Джоанна флегматично наблюдает эту сцену с первых мест, но не делает ничего, чтобы это остановить. Ее вполне все устраивает. Она даже не подает своего голоса, хотя ей всегда есть, что сказать. Она не говорит Хеймитчу, что его святая Эвердин сама свела счеты со своей жизнью, причем свела так неудачно, как и первые сто тысяч раз назад. Или что святую Эвердин нужно пожалеть, потому что даже ее мертвое тело не оставят в покое, обязательно найдут способ сохранить в нетленности, чтобы тысячи лет спустя найти способ заново оживить. Джоанна рассеянно думает о том, что для таких темных времен сгодятся и такие темные святые, как Эвердин. В конце концов, ей дали крылья, которые не были ангельскими, но даже с помощью крыльев сойки-пересмешницы единственное, что ей оставалось сделать – это упасть с огромной высоты и разбиться вдребезги.
– Ты успокоился? – спрашивает Пит, все еще терпя железную руку Хеймитча. Не то, чтобы он не верил в свои силы, не то, чтобы он думал, будто не справится с пропитым алкоголиком, но из захвата он освободиться не пытается и даже стоически терпит запах перегара, от которого впору самому запьянеть.
– Да, - отвечает тот с прежней злостью, но возвращается на свое место.
– Теперь перейдем к чаю, - резюмирует Пит и повторно включает чайник, который в пылу разборок умудрился остыть. Быть может, чайник изо всех своих сил подавал всем им пример для подражания; в сложившейся ситуации всем, находящимся на кухне, следовало бы остыть и прийти в сознание.

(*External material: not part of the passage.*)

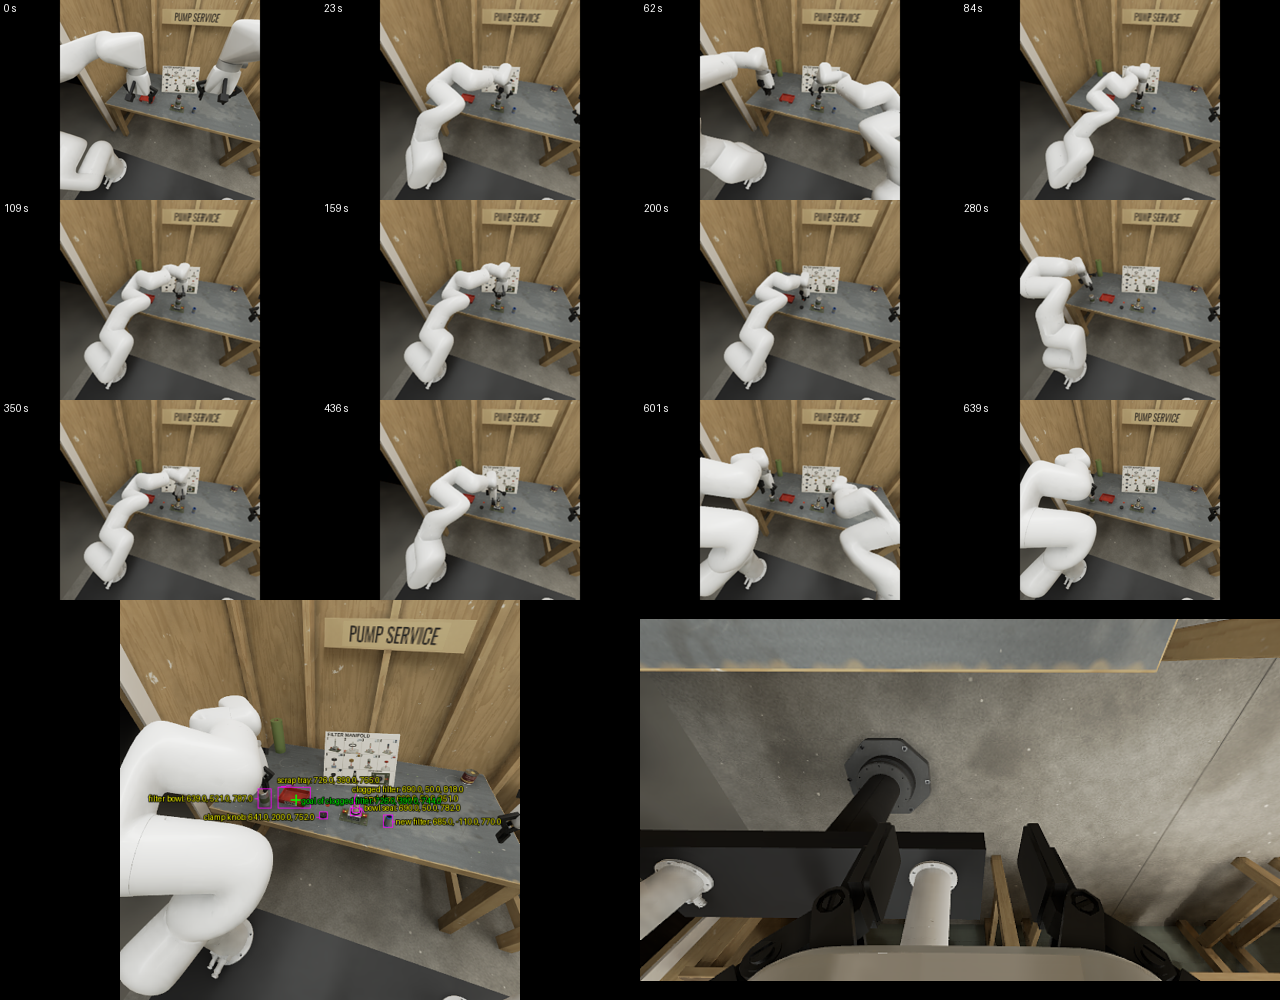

Прийти в сознание не получается. Хеймитч открывает очередную бутылку чего-то спиртного, Джоанна забывает о чае, а Питу уже не хочется спорить с двумя сумасшедшими, которые занимают слишком много места в его жизни без его на то согласия. Не то, чтобы он сопротивлялся и хотел бы оказаться сейчас в любом другом месте в полном одиночестве, но иногда его до зубного скрежета достают пьяные разговоры сумасшедших, к которым он себя, по большому счету, не относит, но с которыми, как ни печально это сознавать, разговаривает на равных.
– Что я здесь делаю? – устало спрашивает Хеймитч в сотый раз. Мейсон лениво размешивает в кружке чай, остывший третий раз подряд, и пытается вспомнить, добавляла ли вообще сахар. Хеймитч сидит, подперев голову одной рукой, вид у него мечтательный, а язык во рту ворочается еле-еле, и голос поэтому кажется очень расслабленным. Ему совсем не хочется говорить, но ему нужно говорить, потому что без слов в этой компании не останется ничего, кроме как найти веревку и повеситься. – У меня же кот дома, - замечает со светлой грустью, - третьи сутки некормленый.